We had negative quarters in the S&P on 2008 which made the PE ratio skyrocket to ridiculous levels. The trailing-twelve-month (TTM) earnings had to deal with negative quarters, until now: the last negative quarter was 4Q08, and it is about to drop out of the TTM calculation. Since almost all S&P companies have reported (99%), we can pretty well estimate the new TTM PE ratio for the S&P: 22. This is still high historically.
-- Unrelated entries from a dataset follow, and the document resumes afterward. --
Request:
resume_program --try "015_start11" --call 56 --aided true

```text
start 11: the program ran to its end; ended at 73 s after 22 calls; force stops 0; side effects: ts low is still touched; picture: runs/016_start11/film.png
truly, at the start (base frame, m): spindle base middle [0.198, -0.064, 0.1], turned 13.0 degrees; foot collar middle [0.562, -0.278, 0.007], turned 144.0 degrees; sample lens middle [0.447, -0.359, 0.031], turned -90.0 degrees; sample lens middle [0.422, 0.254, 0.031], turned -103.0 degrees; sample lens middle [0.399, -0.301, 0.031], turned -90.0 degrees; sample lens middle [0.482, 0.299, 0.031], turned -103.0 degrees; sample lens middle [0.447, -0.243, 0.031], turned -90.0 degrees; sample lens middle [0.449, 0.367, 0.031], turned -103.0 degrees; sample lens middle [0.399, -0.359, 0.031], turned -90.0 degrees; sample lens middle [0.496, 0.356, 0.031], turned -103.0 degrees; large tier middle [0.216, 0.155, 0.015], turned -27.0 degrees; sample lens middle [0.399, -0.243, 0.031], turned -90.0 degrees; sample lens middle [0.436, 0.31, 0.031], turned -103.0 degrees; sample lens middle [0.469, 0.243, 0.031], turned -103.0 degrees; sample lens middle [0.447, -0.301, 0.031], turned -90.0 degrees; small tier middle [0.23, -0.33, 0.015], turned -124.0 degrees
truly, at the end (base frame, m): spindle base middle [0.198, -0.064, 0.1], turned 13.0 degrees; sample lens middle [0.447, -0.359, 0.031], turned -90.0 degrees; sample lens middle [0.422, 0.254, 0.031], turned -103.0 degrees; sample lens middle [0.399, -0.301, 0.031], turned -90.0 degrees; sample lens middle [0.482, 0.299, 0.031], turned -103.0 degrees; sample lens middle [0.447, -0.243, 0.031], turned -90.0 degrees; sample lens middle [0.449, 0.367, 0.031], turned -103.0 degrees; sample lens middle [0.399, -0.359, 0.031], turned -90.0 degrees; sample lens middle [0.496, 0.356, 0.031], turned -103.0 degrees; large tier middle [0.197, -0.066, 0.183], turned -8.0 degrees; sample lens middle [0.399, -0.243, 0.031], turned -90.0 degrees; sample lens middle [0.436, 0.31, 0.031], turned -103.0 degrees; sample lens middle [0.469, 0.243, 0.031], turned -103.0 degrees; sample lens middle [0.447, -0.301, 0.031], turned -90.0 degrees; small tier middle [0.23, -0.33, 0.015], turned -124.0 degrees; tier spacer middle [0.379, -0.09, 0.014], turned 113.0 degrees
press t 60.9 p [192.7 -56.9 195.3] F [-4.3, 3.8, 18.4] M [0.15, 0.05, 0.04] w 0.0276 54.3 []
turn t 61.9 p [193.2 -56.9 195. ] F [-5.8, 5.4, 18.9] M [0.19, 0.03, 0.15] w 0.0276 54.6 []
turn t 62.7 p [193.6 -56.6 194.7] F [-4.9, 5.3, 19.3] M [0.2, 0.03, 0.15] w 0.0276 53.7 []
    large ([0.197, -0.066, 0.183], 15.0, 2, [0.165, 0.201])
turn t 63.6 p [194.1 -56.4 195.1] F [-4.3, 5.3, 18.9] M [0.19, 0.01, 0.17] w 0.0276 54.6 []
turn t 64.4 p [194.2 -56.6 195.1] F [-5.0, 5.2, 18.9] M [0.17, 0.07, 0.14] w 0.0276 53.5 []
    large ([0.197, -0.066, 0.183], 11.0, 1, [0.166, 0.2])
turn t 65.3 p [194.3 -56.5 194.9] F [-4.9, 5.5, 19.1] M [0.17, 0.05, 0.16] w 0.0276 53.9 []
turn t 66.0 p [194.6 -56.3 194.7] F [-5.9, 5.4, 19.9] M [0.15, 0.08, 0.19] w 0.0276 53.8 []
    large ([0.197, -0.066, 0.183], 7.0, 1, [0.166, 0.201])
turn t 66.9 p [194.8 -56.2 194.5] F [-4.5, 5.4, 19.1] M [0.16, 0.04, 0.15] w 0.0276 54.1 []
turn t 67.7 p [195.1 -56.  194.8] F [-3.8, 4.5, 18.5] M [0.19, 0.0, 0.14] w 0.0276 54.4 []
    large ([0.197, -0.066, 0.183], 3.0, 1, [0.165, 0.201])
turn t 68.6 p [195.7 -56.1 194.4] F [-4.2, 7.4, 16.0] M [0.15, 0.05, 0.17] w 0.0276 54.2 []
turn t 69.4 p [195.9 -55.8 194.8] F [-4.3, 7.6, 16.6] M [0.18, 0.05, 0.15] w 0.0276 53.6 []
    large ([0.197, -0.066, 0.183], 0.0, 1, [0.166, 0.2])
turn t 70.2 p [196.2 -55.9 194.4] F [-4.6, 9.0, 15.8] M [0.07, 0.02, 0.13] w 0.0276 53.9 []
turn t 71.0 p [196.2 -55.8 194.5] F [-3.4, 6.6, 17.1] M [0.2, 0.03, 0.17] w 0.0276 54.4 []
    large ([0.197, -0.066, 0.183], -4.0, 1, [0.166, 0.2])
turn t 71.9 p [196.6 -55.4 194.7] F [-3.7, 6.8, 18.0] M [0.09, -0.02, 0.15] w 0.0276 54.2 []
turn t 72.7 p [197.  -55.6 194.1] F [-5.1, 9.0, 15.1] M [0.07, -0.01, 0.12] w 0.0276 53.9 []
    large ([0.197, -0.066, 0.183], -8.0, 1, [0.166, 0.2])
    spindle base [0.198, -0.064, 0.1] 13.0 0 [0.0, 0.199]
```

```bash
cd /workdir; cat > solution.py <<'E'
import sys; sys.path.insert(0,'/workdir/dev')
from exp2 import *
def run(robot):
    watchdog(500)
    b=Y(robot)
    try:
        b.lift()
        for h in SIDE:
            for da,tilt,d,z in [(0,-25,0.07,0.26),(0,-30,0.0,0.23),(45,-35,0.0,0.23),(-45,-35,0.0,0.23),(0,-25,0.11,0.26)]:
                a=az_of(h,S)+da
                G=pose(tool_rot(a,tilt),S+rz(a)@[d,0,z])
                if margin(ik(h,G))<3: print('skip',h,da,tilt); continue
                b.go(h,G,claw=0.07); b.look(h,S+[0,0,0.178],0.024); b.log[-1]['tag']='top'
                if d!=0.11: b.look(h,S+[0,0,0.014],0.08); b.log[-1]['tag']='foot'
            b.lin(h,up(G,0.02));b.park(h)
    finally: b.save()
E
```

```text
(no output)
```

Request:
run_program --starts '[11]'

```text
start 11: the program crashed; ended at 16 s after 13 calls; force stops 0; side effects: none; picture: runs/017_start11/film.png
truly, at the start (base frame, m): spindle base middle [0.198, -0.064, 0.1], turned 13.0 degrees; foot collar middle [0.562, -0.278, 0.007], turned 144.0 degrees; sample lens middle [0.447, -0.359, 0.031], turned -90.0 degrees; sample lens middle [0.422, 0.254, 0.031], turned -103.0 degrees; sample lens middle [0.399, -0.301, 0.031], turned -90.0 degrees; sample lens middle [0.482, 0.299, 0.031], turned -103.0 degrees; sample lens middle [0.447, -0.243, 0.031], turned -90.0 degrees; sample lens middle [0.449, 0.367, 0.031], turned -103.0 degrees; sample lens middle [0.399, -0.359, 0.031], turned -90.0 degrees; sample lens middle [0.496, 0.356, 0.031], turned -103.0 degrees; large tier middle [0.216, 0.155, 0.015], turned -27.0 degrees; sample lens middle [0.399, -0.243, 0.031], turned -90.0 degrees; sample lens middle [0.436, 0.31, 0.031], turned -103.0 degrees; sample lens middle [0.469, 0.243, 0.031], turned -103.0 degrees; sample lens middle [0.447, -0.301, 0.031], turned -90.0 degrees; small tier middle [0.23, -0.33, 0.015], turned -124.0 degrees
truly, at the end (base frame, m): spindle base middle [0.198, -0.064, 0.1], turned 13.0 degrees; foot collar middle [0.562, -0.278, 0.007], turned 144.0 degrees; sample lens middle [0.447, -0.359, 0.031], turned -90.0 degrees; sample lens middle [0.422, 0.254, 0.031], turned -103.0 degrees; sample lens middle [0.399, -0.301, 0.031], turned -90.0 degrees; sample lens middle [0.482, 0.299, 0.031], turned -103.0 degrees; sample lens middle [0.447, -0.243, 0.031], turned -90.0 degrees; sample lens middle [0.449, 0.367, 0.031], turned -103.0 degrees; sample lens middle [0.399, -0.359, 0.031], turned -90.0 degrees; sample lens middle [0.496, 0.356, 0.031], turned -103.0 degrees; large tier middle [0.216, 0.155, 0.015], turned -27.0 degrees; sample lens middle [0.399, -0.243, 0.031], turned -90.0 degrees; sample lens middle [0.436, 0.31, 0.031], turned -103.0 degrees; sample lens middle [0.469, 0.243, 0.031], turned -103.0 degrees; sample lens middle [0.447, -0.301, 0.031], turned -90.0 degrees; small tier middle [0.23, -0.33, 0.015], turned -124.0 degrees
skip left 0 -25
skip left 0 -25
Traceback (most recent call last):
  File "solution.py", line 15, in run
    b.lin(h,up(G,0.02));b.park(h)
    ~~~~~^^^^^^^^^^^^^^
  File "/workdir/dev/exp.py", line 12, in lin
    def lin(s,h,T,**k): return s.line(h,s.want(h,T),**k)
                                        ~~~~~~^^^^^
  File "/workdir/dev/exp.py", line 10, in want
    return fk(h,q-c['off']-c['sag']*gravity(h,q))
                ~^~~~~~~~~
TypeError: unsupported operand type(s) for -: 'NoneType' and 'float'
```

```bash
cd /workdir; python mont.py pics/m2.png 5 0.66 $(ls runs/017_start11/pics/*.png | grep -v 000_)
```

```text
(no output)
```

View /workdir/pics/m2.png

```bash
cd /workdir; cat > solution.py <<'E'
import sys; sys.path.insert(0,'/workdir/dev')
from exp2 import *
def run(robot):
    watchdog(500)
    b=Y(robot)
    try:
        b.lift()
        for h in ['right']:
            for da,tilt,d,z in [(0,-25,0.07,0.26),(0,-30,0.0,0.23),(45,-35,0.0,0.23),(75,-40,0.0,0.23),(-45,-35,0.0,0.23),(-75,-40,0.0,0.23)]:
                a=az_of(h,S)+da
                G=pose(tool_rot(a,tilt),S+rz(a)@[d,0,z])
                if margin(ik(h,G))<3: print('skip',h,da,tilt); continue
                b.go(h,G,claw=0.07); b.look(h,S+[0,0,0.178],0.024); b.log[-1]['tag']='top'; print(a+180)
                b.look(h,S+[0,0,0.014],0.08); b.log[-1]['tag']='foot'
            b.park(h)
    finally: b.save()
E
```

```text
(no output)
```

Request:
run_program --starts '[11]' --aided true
The market is looking at estimated forward twelve month (FTM) numbers, which have the S&P at around a 14 FTM PE. Yardeni expects earnings to grow from around $75 to close to $100 per share across the S&P in 2011, which would push the market towards Sp1350 at year end 2010. Still, dividends are lower than normal, down almost 10% YoY. S&P companies are sitting on cash, which in normal times would depress future growth, and earnings. Instead, if we get a recovery, they may increase dividends, sprucing returns to investors.
The Pragmatic Capitalist gives us a handy chart to estimate the S&P at more normal PE ratios:
My own opinion is that earnings will be going the other way.
Posted by: Mamma Boom Boom | Monday, March 15, 2010 at 01:30 PM
Yelnick, thanks for pointing out the NYT article on Apple vs Google. Interesting as promised. Not being a tech aficionado I tend to think of the spat as more Microsoft vs Red Hat with Apple as Mr. Softy and Google as a Red Hat with a bigger stick.